US Secretary of State Mike Pompeo (right) is greeted by US Ambassador to India Kenneth Juster upon his arrival at an airport in New Delhi on October 26, 2020. PHOTO: AFP

Lenin once said that "there are decades where nothing happens and weeks where decades happen." Decades have indeed happened over the last few weeks that will affect the geopolitical scenario in so far as the Indo-Pacific is concerned. Domination of this region will determine who will dictate the future world order. And in jockeying for control, India has been made an integral part of the mechanism.  

The much needed boost for India, both moral and in bilateral defence and military ties in the wake of the recent Indo-Chinese border confrontation has come in the form of BECA or the Basic Exchange and Cooperation Agreement, signed on October 27 in New Delhi, which will allow India and US to share geospatial information and enable interoperability of forces. The agreement will give India access to classified geospatial data as well as critical information having significant military applications from the US including use of drones. But apart from the moral aspect of it, the military intelligence that India will receive will be a force multiplier and add to the warning and standoff capability of its forces. Add to this the cooperation under the Five Eyes group for joint signal intelligence cooperation, that India hopes would accord it a military edge over China.   

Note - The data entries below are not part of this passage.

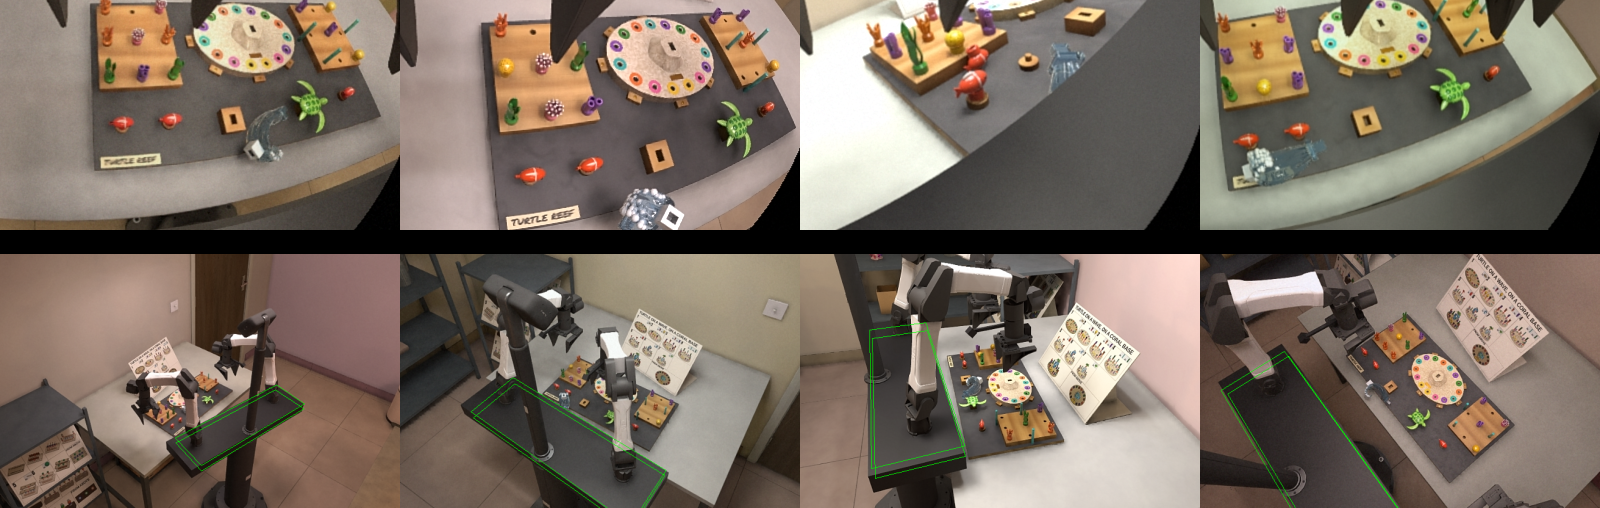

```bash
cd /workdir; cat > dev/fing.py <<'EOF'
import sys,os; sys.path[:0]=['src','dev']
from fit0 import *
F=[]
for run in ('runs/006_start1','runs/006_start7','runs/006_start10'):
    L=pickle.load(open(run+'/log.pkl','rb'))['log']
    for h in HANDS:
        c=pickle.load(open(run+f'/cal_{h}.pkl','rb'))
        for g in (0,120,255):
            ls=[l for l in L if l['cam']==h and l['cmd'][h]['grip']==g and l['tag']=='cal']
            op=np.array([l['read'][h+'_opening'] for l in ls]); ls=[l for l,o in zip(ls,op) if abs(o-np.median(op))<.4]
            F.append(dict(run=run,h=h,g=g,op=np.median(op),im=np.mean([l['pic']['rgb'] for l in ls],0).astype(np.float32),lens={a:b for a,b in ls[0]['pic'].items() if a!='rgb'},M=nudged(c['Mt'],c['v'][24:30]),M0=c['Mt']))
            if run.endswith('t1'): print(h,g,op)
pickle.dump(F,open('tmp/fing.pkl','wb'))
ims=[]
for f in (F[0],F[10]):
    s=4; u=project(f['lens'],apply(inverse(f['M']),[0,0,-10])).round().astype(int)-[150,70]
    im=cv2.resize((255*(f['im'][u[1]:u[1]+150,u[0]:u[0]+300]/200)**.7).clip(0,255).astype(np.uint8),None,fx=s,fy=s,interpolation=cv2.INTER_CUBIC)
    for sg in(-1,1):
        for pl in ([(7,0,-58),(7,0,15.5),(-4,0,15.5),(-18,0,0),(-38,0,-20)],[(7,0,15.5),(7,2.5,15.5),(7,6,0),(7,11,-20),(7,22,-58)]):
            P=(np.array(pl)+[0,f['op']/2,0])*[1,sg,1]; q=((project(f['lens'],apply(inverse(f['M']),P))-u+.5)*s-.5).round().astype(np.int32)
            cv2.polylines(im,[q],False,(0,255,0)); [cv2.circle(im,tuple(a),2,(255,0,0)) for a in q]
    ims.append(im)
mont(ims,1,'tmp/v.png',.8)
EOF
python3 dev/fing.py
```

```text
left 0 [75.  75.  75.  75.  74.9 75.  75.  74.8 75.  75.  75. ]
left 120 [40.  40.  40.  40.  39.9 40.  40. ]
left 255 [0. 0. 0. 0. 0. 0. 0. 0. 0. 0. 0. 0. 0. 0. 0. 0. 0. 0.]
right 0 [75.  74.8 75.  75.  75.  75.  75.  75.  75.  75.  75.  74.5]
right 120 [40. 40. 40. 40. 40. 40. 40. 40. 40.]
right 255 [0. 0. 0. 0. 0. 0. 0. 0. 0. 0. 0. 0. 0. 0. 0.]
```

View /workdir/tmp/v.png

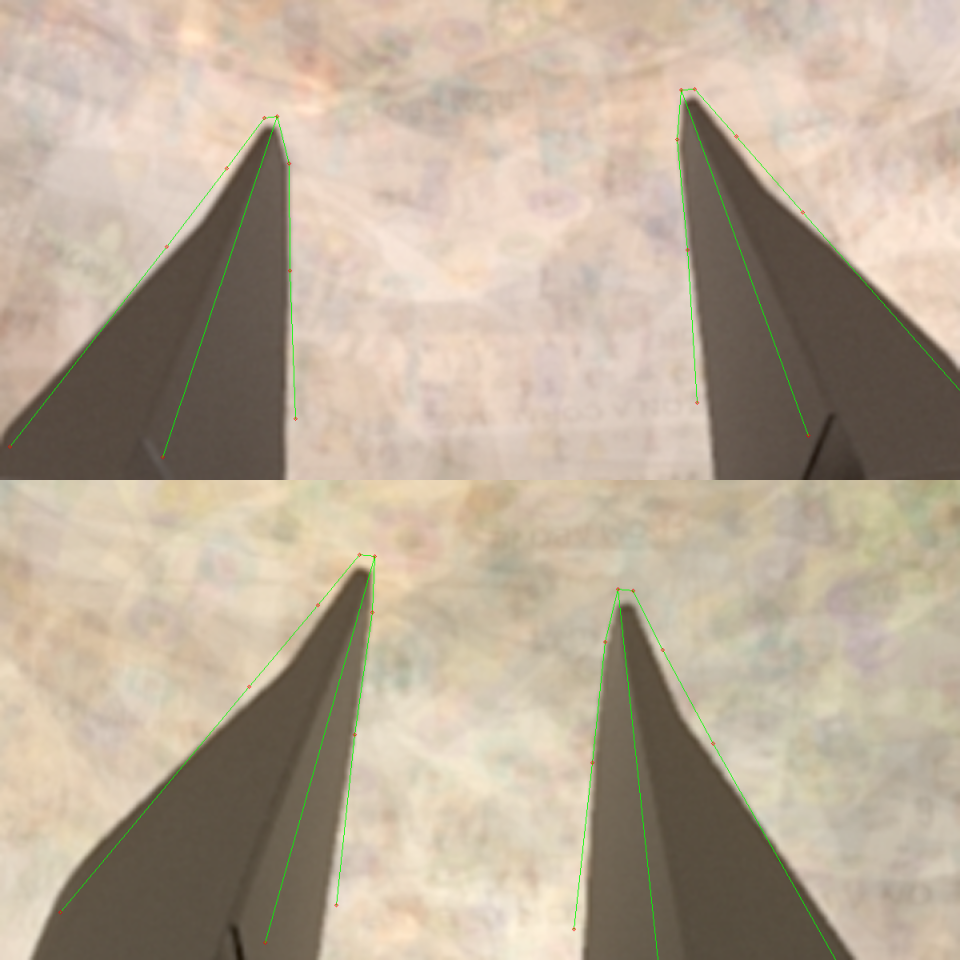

BECA, however, should be put in the context of the Indo-US strategy to counter China's increasing assertive posture in the Indo-Pacific region, in particular its naval expansion and establishing of naval bases in many of the 24 nations of the Indo-Pacific. The motivation is amply defined by India's foreign minister who said before the signing of the agreement, "Together, we can make a real difference when it comes to regional and global challenges, whether it is in respecting territorial integrity, promoting maritime domain awareness, countering terrorism or ensuring prosperity." No credit for guessing who the threat is from, and whose and what kind of interests might be threatened. The professed intention is to ensure a FOIP or a Free and Open Indo-Pacific.

India has already joined the quasi-military arrangement led by the US and which goes by the apt mnemonic QUAD of which Japan, Australia are the other two members—and it might be enlarged. Mahan has trumped over Mackinder in the US' and west's scheme of things, the focus shifting from Europe to the seas demonstrated by the declared intentions narrated in the US Indo-Pacific Policy and manifested both by the diplomatic forays and the joint naval exercises in the region.

The US' interest in the Indo-Pacific predates the US administration's current reinvigorated thrust in the region, South Asia in particular, going back to 2010 when Obama announced a "pivot" to Asia and two years later Hilary Clinton touted, "America's Pacific Century". The US Pacific Command (PACOM) has been renamed the Indo-Pacific Command (IPCOM). From mere promotion of a an economic concept—the Indo-Pacific Economic Corridor (IPEC), there is now a newly crafted US policy calling not only for a Free and Open Indo-Pacific (FOIP) but also leaving no doubt that force may be an option if that cannot be ensured through peaceful means.

The concept of the "Pacific Century" is compelled also by the forecast of the "Asian Century" where global geo-politics and economy would be driven by the three Asian powers, namely China, India and Japan. While the US has reconciled to the inevitability of the Asian Century, it hasn't as yet come to accept the idea of a US-dictated world order challenged by the aspiring world power—China. What thus far was a nebulous concept till June 2019, has been made very distinct, and one must read the fine print of the State Department's "US Policy on Indo-Pacific-2019" to get a clear impression of US motives and the likely measures it would employ to deny China the freedom of strategic and diplomatic manoeuvre in the region.           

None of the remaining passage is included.